The next thing you will need to include is a sample menu. Be sure to highlight both your food and drink options. Because the menu is central to your restaurant in general and to its brand, you should put substantial effort into this part of the business plan. Don’t just list everything out—get as close to a full-fledged menu as you can. Include enticing descriptions and use a smartly designed format. This is a place to splurge on the help of a design professional if necessary.

3. The Team

From servers to management and partners, you’ll want to include an outline of exactly how many people and what positions you will need to make your restaurant run. Be sure to pay particular attention to the composition and structure of your management team. These are the key people that can make or break your success. Partners and investors will want to see that you’ve thoroughly thought through how your restaurant will be run and the people who will carry out your plan.

restaurant owners chatting

4. Target Customers

Who are the people that are going to eat at your restaurant? Do a thorough analysis and include all of the demographic information you can, everything from age and income to their values and what they expect from the restaurants they already frequent.

5. Market Analysis

Think about this section as answering the “why” component of the previous question about your target customers. Once you’ve identified who they will be, outline why they will be choosing your restaurant over anyone else’s. What void are you filling in the market? Do you offer conveniences that other local restaurants don’t? Will you cater to the tourist crowd in a unique way? Highlight what sets you apart.
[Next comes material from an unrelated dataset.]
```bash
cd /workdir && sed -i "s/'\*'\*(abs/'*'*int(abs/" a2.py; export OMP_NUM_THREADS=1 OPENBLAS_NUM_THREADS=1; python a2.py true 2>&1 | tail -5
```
Barista Cafe Coffee Shop Owner Service Concept

6. Financials

Like the design of your sample menu, your financials are another place where you will likely want to solicit the help of a professional accountant if you haven’t already. If you’re asking people for money, they’re going to want to know exactly where, how, and why that money is being spent. An accountant with restaurant industry experience will be able to give you everything you need to show investors, which is essentially a break-even analysis, a capital requirements budget, and a profit and loss statement for the first few years.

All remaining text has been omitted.